Deze passage zegt dus dat het akkoord niet meer geldt als de regering extra-maatregelen neemt buiten die maatregelen die nodig zijn bij budgetoverschrijding. De forse ingreep op de indexering kan zo worden geïnterpreteerd, net als wat men van plan is voor de klinische biologie en de medische beeldvorming, al is dat voer voor juristen.
Verder staan ook de modaliteiten in het akkoord om tot die stap over te gaan:
13.1.2.4. Een representatieve organisatie die een ontbinding van rechtswege wenst in te roepen op basis van voornoemde situaties deelt dit mee aan de Nationale Commissie artsen-ziekenfondsen (NCGZ) binnen een termijn van 15 dagen nadat zij een van voornoemde situaties vaststelt.

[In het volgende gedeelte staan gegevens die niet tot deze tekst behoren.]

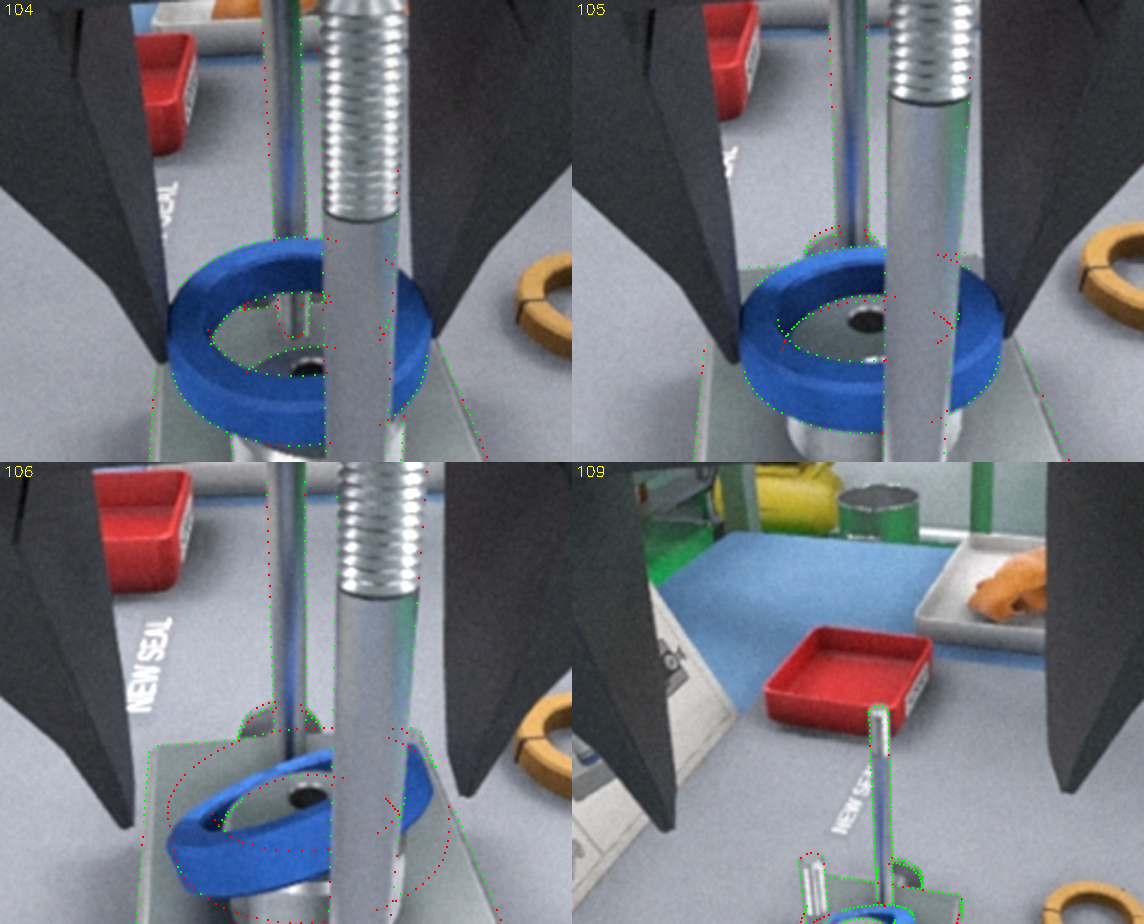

13.1.2.5. In dat geval roept de voorzitter van de NCGZ een vergadering bijeen, waarop de minister wordt uitgenodigd.
Overleg blijft dan dus nog mogelijk, maar wel onder een zekere tijdsdruk vooraleer het akkoord van rechtswege niet meer bestaat. Tenzij commissievoorzitter Jo De Cock hier nog een konijn uit zijn hoge hoed tovert.